State v. Clapp, 67 Wn.App. 263, 274, 834 P.2d 1101 (1992), review denied, 121 Wn.2d 1020 (1993) ("When counsel does no more than argue facts in evidence and suggest reasonable inferences from that evidence, there is no misconduct.").
3. Cumulative error
Stone also appears to assert that the cumulative error doctrine requires reversal of his convictions. The cumulative error doctrine applies only when several trial errors occurred, none of which alone warrants reversal, but the combined errors effectively denied the defendant his right to a fair trial. State v. Hodges, 118 Wn.App. 668, 673–74, 77 P.3d 375 (2003). The doctrine does not apply where the errors are few and have little or no effect on the trial's outcome. State v. Weber, 159 Wn.2d 252, 279, 149 P.3d 646 (2006). Because the only discernible error in Stone's case occurred during sentencing and, therefore, did not affect the outcome of Stone's trial, the cumulative error doctrine does not apply.

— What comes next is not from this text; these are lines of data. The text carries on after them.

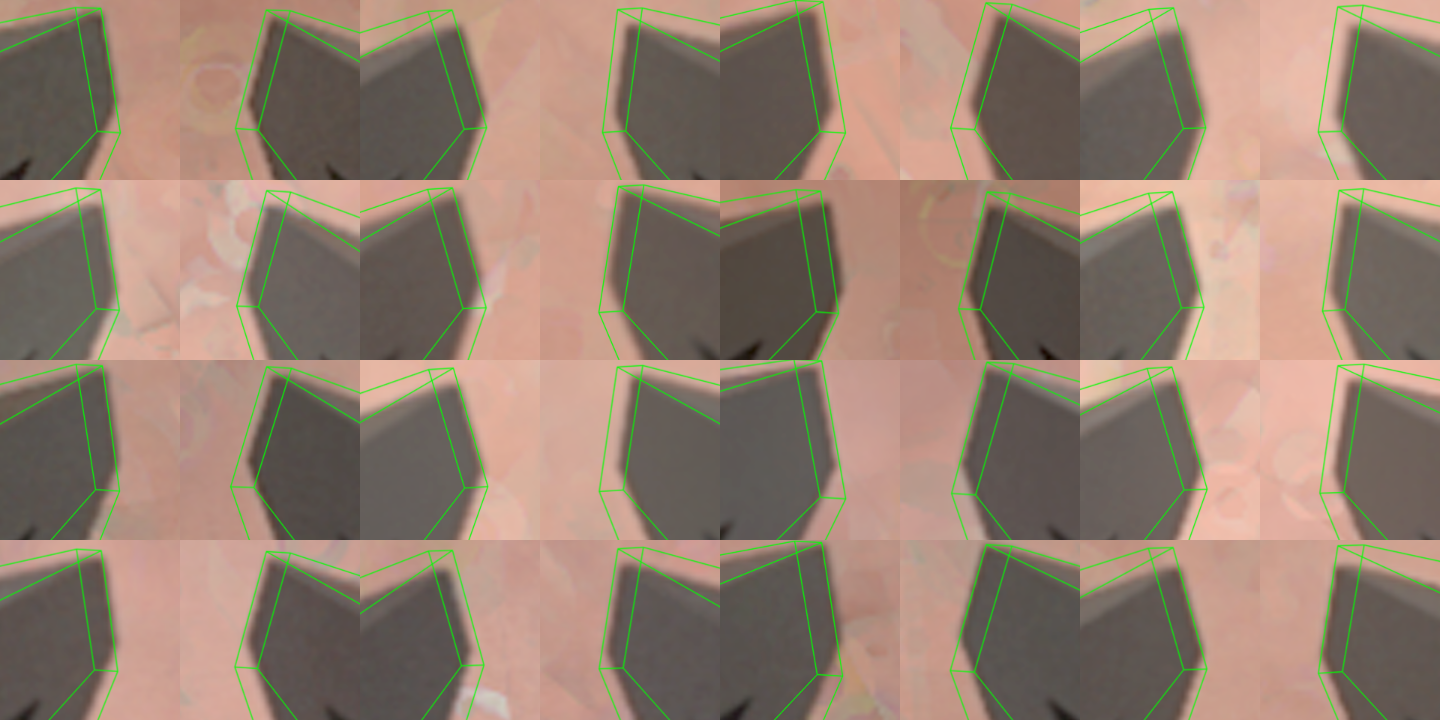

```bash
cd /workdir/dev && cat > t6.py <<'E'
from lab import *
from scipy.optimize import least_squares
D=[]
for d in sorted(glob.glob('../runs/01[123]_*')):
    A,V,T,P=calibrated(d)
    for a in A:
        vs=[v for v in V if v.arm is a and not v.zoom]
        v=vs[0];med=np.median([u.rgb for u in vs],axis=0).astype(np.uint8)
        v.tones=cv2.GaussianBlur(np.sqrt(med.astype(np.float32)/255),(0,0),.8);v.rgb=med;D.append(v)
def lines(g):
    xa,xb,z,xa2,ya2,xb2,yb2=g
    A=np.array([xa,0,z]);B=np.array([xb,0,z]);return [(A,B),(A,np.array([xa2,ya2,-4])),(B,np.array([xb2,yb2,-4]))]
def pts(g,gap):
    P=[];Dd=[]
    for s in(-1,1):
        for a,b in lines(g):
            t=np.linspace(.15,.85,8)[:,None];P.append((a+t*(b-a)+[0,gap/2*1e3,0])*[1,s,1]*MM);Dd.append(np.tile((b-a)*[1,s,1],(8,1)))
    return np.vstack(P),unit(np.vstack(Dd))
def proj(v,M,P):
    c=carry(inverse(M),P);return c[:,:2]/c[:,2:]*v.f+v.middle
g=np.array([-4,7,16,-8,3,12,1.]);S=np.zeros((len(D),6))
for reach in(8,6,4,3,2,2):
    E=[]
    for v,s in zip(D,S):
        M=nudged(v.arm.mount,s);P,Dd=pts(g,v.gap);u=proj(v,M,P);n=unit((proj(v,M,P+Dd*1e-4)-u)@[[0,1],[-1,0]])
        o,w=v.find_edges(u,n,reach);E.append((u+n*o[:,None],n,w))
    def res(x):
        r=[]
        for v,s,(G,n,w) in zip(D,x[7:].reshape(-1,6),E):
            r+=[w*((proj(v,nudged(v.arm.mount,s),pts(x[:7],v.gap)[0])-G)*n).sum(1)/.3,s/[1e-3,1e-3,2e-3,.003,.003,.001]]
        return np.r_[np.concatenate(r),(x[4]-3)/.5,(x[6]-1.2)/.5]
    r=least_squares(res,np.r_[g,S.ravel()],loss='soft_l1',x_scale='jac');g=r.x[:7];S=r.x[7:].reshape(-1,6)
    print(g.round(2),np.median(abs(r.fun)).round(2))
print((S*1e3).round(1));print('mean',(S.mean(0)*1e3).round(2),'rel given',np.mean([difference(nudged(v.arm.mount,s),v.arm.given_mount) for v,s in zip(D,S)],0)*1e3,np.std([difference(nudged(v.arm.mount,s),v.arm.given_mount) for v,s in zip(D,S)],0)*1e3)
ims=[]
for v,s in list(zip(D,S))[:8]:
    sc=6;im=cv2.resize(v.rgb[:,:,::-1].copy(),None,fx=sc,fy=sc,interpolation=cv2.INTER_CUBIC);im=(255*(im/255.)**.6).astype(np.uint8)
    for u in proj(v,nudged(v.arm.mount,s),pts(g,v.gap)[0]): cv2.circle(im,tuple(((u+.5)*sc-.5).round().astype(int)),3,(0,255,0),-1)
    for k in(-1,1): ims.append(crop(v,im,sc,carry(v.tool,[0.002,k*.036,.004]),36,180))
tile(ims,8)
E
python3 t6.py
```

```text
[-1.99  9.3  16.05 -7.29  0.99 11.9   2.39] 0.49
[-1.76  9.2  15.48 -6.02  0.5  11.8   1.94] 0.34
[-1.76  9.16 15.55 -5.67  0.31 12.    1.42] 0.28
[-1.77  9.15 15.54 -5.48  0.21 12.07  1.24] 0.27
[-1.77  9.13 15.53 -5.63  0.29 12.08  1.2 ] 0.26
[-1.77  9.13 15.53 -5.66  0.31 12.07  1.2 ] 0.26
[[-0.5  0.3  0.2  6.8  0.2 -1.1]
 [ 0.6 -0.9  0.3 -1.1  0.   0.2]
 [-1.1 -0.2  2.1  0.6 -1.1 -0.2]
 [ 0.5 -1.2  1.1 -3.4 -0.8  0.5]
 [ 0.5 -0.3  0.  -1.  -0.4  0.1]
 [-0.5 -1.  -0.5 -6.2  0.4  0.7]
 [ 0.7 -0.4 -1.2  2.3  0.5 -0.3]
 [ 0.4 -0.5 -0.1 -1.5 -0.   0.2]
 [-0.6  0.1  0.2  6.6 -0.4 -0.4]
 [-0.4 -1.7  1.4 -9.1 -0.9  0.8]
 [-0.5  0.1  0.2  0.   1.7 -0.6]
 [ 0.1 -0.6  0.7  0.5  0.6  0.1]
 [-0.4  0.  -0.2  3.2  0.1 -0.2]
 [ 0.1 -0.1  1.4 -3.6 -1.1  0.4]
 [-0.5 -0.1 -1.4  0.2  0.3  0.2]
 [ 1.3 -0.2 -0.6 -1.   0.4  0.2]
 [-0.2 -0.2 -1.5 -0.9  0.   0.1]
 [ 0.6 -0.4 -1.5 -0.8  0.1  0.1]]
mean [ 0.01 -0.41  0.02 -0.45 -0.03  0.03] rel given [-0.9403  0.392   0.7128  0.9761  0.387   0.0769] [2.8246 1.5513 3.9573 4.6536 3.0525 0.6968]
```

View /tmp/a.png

We affirm Penland's and Stone's convictions and their school-bus-stop sentence enhancements for their unlawful manufacturing a controlled substance convictions. We reverse their school-bus-stop sentence enhancements and their unlawful possession of pseudoephedrine and/or ephedrine with intent to manufacture methamphetamine convictions and remand for resentencing on these two counts.
A majority of the panel having determined that this opinion will not be printed in the Washington Appellate Reports, but will be filed for public record in accordance with RCW 2.06.040, it is so ordered.
We concur: Worswick, C.J. Van Deren, J.